Officials recommended keeping a screenshot of that code in your phone — which may be increasingly handy in the Bay Area as a growing number of restaurants and bars require proof of COVID-19 vaccination as the delta variant drives a new coronavirus surge.
But if you try to scan the card through a regular QR code scanner app, you get an unintelligible string of letters and symbols or a "no usable data found" message.
That's on purpose, officials said.
The digital vaccine record and its QR code are "SMART Health Cards," a kind of digital record that's meant to protect users' privacy, state officials said. Because of this, you need a special app — the SMART Health Card Verifier app — to read the codes.
"This isn't a bug — we did this to protect your information and privacy," Rick Klau, California's chief technology innovation officer, wrote in a blog post. The app was launched in early July, a couple of weeks after California rolled out its digital vaccine record system, by The Commons Project, a nonprofit that builds digital services.
Anyone can download and use the verifier app — just search for "SMART Health Verifier" in your phone's app store. Once you have it, you can simply scan a vaccine QR code through your phone's camera.
If the record is valid, a green box saying "verified" will come up, as well as the name of the person who was vaccinated, their date of birth — which you have to click on to see — and where, when and which vaccine they got. It's all the same information on your paper vaccination card.
What the SMART Health cards should not reveal is your phone number, address, any government-issued identification numbers or any other health information, according to the SMART Health website.
Any businesses or employers that want to check your vaccination status can use this app to do so, officials said — it's the same as presenting your physical card.
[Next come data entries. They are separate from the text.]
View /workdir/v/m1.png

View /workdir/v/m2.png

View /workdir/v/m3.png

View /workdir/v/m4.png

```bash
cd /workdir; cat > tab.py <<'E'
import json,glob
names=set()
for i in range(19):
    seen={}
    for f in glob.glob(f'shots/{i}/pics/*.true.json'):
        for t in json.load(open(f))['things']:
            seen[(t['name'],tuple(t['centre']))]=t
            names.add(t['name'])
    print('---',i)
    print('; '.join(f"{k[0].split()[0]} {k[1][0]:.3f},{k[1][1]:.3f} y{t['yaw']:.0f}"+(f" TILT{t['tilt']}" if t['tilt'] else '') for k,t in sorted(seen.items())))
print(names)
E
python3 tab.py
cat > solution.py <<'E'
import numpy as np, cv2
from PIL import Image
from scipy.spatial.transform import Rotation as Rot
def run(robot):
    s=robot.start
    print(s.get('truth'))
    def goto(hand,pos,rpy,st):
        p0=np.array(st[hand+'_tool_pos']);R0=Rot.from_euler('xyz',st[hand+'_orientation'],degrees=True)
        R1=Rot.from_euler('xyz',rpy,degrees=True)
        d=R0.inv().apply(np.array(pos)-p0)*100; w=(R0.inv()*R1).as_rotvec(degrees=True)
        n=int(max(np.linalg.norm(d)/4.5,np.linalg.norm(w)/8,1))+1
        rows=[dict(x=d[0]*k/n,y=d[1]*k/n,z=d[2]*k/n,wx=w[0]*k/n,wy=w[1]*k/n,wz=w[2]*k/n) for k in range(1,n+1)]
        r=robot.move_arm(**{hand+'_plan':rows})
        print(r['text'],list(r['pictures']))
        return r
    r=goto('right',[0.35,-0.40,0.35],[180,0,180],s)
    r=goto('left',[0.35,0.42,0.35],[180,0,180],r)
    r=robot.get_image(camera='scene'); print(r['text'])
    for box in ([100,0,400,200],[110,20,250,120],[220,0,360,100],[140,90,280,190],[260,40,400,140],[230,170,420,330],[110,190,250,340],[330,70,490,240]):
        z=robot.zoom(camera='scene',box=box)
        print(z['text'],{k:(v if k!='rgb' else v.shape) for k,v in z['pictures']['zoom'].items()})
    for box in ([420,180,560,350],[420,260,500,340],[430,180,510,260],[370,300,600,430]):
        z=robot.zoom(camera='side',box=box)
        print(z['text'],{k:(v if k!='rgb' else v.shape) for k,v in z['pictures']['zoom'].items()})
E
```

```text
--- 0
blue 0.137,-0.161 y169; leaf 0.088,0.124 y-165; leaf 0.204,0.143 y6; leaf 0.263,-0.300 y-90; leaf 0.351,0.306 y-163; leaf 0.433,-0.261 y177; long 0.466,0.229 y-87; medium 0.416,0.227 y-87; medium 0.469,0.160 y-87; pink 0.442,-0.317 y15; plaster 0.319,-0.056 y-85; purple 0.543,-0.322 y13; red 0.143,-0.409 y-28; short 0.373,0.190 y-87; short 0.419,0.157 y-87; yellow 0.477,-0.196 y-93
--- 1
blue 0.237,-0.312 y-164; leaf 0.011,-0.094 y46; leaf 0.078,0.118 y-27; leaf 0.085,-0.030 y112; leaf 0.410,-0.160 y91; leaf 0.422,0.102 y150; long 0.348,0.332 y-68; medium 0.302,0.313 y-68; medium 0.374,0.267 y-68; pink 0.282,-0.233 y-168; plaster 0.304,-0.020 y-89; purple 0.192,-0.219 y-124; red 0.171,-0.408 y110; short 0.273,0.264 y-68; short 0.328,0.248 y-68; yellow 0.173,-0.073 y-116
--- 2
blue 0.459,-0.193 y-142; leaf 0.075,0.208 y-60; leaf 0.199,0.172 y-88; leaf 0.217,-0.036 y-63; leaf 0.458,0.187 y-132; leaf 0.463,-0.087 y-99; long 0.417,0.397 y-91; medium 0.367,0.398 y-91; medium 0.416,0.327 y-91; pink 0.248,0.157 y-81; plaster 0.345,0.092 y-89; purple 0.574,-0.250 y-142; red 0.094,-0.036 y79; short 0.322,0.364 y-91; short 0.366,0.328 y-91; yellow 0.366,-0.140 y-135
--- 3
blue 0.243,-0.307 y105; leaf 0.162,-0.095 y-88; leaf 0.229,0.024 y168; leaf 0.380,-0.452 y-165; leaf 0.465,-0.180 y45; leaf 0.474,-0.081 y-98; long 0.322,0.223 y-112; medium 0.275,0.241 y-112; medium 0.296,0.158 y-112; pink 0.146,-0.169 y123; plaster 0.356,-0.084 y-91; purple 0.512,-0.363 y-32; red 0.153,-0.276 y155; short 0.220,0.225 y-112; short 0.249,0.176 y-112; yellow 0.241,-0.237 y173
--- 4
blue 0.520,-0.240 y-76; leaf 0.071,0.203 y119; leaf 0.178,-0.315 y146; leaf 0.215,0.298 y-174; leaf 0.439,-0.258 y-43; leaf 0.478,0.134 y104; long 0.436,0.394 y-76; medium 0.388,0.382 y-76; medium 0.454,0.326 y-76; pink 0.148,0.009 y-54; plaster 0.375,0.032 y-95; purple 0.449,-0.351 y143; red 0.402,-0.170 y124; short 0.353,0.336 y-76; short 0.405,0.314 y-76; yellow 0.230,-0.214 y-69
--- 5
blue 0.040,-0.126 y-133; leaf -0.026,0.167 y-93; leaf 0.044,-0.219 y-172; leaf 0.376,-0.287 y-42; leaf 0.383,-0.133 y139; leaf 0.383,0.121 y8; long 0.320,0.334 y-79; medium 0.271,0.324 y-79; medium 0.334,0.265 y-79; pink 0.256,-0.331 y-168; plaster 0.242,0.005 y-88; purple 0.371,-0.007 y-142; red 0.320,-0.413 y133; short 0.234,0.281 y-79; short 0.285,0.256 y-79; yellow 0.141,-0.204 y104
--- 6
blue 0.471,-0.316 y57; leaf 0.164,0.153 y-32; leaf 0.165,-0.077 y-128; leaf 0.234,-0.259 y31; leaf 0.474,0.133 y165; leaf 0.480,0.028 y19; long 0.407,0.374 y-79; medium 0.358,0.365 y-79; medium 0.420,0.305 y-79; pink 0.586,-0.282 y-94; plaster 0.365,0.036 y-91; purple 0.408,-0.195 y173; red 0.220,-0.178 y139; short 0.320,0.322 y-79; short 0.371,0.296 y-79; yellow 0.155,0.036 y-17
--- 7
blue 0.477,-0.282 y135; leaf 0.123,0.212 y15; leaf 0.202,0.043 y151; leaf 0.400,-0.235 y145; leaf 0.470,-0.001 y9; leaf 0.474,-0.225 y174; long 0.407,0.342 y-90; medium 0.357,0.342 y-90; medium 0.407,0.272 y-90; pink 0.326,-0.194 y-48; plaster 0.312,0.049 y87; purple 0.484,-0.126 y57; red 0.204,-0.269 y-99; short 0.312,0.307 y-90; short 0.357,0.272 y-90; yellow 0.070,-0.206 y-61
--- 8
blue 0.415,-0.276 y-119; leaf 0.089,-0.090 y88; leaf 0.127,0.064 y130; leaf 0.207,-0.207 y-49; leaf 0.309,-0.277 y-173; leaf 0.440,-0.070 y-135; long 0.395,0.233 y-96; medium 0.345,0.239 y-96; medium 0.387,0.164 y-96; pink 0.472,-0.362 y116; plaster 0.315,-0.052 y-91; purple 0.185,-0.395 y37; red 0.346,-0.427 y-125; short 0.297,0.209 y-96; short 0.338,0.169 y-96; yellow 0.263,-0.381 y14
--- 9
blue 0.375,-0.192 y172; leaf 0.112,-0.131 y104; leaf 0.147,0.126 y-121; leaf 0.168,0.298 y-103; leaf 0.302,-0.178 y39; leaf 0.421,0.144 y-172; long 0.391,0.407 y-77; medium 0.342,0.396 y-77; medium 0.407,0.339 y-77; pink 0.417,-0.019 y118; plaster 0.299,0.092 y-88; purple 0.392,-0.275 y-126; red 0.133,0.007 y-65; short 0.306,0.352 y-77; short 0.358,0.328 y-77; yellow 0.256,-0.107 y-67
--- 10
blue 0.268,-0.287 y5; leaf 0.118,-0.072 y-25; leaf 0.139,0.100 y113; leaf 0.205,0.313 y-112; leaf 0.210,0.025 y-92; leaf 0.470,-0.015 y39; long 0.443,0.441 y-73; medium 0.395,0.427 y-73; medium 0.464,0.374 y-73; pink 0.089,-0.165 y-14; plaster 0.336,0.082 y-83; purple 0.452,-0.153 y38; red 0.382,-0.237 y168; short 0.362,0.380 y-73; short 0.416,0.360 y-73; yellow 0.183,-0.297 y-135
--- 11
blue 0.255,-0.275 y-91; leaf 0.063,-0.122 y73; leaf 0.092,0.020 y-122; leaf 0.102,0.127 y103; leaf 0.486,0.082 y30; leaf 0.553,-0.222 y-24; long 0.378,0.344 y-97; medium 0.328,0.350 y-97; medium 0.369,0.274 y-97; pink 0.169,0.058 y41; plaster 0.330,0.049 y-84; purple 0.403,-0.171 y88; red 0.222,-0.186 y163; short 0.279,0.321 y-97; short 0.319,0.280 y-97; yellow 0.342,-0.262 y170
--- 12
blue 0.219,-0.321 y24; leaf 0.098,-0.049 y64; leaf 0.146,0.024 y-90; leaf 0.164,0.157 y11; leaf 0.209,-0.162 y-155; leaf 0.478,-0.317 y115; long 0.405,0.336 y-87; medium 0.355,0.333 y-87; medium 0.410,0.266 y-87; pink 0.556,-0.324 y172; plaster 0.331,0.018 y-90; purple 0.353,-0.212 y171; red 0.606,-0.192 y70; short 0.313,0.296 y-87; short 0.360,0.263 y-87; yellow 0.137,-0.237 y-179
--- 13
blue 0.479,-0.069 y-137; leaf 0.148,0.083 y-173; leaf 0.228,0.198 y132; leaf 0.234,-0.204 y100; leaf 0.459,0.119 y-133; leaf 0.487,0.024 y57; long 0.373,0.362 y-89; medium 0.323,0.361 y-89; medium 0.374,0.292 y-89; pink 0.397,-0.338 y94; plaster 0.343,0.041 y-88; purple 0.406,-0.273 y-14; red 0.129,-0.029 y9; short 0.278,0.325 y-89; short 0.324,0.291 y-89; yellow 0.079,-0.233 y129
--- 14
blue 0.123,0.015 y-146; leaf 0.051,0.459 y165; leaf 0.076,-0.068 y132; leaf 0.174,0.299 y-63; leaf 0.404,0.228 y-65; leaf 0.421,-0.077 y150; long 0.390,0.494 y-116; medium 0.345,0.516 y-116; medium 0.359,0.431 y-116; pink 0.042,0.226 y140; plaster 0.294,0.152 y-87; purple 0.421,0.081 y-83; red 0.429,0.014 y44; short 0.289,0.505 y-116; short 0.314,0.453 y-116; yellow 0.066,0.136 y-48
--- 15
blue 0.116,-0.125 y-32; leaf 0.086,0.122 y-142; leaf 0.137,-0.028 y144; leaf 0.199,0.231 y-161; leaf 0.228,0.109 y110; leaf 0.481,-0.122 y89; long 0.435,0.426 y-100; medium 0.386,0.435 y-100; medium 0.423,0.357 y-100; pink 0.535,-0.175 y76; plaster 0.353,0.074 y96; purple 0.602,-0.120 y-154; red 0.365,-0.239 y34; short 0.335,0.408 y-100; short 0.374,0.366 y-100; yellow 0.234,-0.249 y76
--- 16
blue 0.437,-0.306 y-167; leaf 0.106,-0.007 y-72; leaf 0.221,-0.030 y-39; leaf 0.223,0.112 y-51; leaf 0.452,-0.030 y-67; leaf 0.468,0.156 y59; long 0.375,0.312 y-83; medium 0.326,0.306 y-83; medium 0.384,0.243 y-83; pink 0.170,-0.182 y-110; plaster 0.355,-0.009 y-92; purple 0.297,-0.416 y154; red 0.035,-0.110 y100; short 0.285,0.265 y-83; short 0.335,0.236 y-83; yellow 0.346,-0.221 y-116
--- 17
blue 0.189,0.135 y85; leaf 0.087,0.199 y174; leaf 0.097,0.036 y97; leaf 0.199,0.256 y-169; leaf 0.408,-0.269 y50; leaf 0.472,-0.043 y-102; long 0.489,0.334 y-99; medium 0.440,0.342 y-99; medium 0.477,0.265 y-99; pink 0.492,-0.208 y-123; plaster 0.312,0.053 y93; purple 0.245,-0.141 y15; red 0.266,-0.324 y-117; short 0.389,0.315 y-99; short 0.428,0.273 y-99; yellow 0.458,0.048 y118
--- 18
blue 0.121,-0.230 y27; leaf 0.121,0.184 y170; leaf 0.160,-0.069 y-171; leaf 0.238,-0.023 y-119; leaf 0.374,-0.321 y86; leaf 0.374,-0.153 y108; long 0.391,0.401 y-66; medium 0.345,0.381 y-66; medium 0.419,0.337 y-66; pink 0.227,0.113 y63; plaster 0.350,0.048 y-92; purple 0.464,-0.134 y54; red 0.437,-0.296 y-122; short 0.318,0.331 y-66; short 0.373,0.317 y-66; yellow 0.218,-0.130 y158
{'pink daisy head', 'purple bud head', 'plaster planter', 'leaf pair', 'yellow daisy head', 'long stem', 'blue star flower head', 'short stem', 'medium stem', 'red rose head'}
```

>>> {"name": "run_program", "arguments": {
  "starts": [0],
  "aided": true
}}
Smart health cards aren't unique to California or to the COVID-19 vaccine — they can be used to keep record of all kinds of vaccinations or health information and are used by states and businesses all over the world. Louisiana and Hawaii, for example, also encourage the use of the digital cards, and state officials predict even more states will join.
Officials added that whether you want a digital vaccine record to share it with others is up to you — the digital records and the QR code scanner are intended to make things easier, but are not required.